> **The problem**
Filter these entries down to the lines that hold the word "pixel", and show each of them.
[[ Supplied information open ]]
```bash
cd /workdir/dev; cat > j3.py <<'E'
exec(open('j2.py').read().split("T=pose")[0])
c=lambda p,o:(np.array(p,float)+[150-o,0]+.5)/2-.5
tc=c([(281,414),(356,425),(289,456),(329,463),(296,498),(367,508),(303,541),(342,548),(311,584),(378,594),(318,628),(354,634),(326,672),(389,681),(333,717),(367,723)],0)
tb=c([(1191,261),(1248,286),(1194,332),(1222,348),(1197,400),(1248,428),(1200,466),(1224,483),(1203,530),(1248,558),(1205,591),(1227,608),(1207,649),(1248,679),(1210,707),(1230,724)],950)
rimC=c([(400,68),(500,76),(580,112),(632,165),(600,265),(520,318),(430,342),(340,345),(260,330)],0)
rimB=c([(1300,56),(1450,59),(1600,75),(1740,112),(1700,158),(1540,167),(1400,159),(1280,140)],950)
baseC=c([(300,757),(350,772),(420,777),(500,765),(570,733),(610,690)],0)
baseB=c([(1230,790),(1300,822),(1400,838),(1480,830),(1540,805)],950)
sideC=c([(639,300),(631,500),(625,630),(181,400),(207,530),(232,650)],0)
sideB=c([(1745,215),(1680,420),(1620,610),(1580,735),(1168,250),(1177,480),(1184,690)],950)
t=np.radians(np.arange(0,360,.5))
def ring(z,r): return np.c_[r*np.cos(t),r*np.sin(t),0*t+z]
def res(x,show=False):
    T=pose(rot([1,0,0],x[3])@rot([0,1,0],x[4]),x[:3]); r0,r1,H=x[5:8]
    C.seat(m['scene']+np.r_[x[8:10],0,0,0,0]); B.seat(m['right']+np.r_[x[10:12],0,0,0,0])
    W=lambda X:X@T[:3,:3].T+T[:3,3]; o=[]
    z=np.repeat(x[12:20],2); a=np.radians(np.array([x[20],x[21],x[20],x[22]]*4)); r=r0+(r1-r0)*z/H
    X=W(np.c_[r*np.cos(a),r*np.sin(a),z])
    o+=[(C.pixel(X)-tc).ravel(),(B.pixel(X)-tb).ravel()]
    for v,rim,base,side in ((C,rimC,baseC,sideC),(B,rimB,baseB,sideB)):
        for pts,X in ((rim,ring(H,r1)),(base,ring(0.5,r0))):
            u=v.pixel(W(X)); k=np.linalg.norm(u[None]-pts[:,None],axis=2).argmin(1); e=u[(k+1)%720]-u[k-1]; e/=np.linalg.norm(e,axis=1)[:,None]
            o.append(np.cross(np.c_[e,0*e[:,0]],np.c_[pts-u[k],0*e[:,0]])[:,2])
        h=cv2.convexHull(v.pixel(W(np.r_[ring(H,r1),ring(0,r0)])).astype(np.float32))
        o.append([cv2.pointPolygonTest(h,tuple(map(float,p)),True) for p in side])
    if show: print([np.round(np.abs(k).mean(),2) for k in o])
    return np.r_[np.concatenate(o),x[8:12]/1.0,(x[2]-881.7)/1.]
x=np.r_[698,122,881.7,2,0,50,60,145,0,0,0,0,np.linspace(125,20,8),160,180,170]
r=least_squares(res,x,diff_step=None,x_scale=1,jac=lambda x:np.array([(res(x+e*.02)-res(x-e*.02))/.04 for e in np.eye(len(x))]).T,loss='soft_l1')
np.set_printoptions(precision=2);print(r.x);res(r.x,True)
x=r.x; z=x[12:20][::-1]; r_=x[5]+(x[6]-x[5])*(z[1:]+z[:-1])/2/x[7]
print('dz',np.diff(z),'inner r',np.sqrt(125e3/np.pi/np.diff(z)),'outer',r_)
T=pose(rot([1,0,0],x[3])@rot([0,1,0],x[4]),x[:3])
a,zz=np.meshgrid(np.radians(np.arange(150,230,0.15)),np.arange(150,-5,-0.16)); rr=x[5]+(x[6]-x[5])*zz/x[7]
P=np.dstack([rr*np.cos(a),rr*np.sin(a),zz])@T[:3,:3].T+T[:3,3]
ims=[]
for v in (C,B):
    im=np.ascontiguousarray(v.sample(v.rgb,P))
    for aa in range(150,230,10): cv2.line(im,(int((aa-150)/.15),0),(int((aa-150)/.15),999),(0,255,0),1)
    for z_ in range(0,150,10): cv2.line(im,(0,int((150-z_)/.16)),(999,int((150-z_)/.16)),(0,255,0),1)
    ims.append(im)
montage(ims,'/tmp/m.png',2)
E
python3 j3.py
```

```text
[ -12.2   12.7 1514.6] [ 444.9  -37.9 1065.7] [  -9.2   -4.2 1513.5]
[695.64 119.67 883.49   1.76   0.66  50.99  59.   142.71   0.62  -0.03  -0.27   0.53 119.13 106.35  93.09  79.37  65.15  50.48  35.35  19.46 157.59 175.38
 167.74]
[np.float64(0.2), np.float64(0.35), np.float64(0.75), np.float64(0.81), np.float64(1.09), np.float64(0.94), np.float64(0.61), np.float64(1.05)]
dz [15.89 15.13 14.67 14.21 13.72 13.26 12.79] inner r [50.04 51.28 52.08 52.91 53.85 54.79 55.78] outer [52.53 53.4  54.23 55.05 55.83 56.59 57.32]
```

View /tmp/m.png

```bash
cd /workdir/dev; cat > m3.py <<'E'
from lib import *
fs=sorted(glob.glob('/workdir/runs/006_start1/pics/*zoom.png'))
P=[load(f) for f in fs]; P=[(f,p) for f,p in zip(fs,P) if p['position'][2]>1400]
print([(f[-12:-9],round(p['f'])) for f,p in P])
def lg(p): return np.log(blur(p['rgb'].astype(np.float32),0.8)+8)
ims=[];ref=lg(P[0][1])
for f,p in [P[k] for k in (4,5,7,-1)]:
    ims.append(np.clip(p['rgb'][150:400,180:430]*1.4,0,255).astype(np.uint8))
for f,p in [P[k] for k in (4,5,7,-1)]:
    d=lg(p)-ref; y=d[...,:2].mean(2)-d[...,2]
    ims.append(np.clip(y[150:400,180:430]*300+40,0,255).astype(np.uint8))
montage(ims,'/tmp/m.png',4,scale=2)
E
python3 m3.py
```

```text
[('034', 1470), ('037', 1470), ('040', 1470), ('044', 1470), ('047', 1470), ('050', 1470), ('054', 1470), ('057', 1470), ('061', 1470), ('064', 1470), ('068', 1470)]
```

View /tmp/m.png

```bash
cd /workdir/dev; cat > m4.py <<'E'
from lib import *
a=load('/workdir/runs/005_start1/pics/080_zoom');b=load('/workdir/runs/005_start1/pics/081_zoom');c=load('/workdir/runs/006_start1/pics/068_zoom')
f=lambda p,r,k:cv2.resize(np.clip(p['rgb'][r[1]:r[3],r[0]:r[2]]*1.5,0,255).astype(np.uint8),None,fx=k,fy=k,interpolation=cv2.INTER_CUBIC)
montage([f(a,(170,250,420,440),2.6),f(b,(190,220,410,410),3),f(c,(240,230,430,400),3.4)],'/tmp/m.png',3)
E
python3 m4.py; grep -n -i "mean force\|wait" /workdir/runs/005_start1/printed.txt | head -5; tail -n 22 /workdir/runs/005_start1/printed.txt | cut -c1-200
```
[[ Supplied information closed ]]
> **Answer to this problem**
    o+=[(C.pixel(X)-tc).ravel(),(B.pixel(X)-tb).ravel()]
            u=v.pixel(W(X)); k=np.linalg.norm(u[None]-pts[:,None],axis=2).argmin(1); e=u[(k+1)%720]-u[k-1]; e/=np.linalg.norm(e,axis=1)[:,None]
        h=cv2.convexHull(v.pixel(W(np.r_[ring(H,r1),ring(0,r0)])).astype(np.float32))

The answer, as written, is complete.